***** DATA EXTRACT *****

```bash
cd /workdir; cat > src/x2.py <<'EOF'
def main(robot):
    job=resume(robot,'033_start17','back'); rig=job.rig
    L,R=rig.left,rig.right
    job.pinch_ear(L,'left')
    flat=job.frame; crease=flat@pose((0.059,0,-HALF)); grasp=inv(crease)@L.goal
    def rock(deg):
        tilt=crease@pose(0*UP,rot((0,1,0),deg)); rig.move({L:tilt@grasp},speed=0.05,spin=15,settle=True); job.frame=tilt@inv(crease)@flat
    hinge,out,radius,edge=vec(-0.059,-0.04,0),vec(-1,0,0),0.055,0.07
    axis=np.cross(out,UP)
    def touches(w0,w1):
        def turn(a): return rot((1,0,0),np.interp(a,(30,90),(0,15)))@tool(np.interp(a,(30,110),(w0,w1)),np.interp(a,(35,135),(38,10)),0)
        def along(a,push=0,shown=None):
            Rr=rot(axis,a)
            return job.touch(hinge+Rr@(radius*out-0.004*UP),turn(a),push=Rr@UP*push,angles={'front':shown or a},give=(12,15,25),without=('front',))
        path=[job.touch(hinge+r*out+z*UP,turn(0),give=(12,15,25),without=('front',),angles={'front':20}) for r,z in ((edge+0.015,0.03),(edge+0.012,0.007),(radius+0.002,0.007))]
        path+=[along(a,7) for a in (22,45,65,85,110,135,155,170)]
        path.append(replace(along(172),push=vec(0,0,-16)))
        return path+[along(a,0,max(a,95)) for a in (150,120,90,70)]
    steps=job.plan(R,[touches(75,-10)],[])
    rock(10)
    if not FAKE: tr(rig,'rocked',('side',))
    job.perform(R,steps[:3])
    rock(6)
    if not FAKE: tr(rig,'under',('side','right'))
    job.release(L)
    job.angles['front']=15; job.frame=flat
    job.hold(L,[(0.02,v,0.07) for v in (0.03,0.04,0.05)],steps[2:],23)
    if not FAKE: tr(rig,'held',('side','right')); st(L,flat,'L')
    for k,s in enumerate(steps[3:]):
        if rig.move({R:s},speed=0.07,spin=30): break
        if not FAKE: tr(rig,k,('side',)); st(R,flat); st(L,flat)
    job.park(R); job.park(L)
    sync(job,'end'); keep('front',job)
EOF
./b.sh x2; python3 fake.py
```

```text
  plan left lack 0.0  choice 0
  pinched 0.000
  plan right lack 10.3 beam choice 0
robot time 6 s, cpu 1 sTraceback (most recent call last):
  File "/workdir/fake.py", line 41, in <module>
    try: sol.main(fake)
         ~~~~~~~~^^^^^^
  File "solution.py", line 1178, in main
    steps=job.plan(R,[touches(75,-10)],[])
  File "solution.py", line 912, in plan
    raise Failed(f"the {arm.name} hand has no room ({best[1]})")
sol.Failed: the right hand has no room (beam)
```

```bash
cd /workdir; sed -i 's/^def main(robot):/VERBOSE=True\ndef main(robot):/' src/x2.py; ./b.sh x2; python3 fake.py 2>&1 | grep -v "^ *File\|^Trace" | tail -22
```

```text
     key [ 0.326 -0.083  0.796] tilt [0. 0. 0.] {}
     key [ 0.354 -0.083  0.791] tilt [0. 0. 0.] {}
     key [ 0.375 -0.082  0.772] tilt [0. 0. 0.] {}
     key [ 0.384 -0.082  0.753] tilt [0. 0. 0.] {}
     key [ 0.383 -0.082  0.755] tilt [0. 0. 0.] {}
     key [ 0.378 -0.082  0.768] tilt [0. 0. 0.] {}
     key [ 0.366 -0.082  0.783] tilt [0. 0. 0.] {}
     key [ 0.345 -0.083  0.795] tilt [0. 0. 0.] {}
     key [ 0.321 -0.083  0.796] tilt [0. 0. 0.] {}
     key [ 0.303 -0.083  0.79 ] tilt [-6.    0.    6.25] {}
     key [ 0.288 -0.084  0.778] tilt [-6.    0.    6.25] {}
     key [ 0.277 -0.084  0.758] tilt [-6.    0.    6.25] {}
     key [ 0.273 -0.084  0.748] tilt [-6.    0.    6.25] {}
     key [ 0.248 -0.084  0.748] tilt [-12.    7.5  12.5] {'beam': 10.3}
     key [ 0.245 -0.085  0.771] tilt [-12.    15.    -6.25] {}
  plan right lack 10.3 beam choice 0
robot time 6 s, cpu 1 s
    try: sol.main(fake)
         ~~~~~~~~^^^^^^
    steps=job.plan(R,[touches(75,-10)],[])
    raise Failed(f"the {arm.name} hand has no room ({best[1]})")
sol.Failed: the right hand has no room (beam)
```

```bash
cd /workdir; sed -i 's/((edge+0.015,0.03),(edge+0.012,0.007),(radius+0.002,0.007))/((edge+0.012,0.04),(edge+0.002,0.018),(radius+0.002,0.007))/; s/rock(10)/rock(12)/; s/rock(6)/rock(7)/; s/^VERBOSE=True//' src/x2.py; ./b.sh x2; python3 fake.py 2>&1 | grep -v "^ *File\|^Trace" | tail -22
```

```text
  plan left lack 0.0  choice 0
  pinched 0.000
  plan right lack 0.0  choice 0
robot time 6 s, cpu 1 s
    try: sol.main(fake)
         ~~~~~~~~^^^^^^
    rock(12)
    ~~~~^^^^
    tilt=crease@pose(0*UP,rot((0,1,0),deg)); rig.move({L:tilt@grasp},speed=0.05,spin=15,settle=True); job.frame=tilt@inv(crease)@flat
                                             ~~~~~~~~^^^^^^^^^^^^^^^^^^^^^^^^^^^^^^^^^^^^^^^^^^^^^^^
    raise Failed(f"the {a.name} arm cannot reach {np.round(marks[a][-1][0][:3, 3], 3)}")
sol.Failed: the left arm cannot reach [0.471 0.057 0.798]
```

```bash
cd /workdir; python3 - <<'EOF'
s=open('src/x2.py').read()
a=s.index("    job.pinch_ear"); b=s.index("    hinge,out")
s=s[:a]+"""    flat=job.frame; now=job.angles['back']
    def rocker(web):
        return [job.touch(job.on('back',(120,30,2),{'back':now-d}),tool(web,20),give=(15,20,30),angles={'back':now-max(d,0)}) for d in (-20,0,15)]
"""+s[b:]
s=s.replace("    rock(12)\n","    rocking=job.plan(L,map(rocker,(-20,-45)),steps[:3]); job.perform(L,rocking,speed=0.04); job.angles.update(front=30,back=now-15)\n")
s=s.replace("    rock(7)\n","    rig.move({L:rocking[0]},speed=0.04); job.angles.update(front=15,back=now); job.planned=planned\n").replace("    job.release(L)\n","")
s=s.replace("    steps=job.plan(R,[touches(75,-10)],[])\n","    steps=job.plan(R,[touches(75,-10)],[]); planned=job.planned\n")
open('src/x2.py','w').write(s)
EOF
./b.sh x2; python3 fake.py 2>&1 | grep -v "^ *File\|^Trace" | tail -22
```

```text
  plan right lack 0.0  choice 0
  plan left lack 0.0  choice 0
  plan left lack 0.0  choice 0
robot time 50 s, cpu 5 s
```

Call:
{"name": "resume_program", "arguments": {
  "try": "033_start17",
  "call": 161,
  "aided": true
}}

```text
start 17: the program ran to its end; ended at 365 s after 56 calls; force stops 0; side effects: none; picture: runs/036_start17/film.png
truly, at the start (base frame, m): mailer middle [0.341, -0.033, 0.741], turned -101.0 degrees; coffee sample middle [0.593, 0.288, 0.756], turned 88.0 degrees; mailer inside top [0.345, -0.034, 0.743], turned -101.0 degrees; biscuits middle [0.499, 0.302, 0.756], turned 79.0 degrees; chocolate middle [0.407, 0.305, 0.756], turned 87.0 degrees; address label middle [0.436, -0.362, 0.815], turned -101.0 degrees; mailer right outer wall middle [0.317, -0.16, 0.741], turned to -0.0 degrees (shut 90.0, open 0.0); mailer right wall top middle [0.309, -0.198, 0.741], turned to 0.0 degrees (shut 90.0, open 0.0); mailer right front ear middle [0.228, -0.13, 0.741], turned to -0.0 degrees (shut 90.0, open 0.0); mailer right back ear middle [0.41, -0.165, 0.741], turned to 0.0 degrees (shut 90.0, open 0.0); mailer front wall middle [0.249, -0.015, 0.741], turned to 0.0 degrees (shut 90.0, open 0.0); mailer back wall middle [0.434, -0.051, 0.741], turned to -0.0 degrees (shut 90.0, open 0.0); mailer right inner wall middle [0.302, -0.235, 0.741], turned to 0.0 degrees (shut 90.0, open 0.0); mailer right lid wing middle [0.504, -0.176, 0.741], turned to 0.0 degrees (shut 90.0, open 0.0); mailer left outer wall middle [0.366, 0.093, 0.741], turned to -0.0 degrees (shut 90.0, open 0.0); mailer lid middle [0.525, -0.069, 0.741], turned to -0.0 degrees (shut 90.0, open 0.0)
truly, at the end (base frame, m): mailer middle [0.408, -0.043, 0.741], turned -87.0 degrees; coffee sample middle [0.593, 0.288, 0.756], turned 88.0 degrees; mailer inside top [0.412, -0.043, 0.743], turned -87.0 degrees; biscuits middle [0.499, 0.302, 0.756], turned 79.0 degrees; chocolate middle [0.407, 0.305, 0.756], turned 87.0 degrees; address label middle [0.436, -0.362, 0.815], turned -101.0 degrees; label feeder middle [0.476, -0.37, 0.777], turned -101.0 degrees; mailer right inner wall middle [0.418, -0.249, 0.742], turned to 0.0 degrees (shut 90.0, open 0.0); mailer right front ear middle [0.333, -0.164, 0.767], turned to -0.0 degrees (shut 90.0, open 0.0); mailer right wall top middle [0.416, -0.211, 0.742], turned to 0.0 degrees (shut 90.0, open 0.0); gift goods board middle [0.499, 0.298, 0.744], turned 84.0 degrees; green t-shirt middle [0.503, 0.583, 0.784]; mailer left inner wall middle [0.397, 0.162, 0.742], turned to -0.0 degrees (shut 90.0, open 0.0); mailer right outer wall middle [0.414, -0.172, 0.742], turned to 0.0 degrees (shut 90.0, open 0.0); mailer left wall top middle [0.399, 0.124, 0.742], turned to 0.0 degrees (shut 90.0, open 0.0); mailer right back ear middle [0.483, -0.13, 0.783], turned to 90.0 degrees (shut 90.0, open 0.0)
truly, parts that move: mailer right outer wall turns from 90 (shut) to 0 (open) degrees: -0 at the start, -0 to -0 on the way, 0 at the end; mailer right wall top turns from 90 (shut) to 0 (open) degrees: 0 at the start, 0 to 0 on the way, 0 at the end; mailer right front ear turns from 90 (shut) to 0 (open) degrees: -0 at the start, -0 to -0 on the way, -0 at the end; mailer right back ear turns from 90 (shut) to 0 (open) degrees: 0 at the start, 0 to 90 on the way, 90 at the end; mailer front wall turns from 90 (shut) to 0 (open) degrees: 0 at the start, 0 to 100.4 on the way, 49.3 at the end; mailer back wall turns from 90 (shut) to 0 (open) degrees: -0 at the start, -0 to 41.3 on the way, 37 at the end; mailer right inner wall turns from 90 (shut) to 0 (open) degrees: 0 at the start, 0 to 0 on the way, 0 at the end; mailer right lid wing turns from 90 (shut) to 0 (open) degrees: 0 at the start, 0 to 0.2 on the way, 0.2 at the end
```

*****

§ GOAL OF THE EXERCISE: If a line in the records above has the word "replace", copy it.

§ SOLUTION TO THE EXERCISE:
        path.append(replace(along(172),push=vec(0,0,-16)))
s=s.replace("    rock(12)\n","    rocking=job.plan(L,map(rocker,(-20,-45)),steps[:3]); job.perform(L,rocking,speed=0.04); job.angles.update(front=30,back=now-15)\n")
s=s.replace("    rock(7)\n","    rig.move({L:rocking[0]},speed=0.04); job.angles.update(front=15,back=now); job.planned=planned\n").replace("    job.release(L)\n","")
s=s.replace("    steps=job.plan(R,[touches(75,-10)],[])\n","    steps=job.plan(R,[touches(75,-10)],[]); planned=job.planned\n")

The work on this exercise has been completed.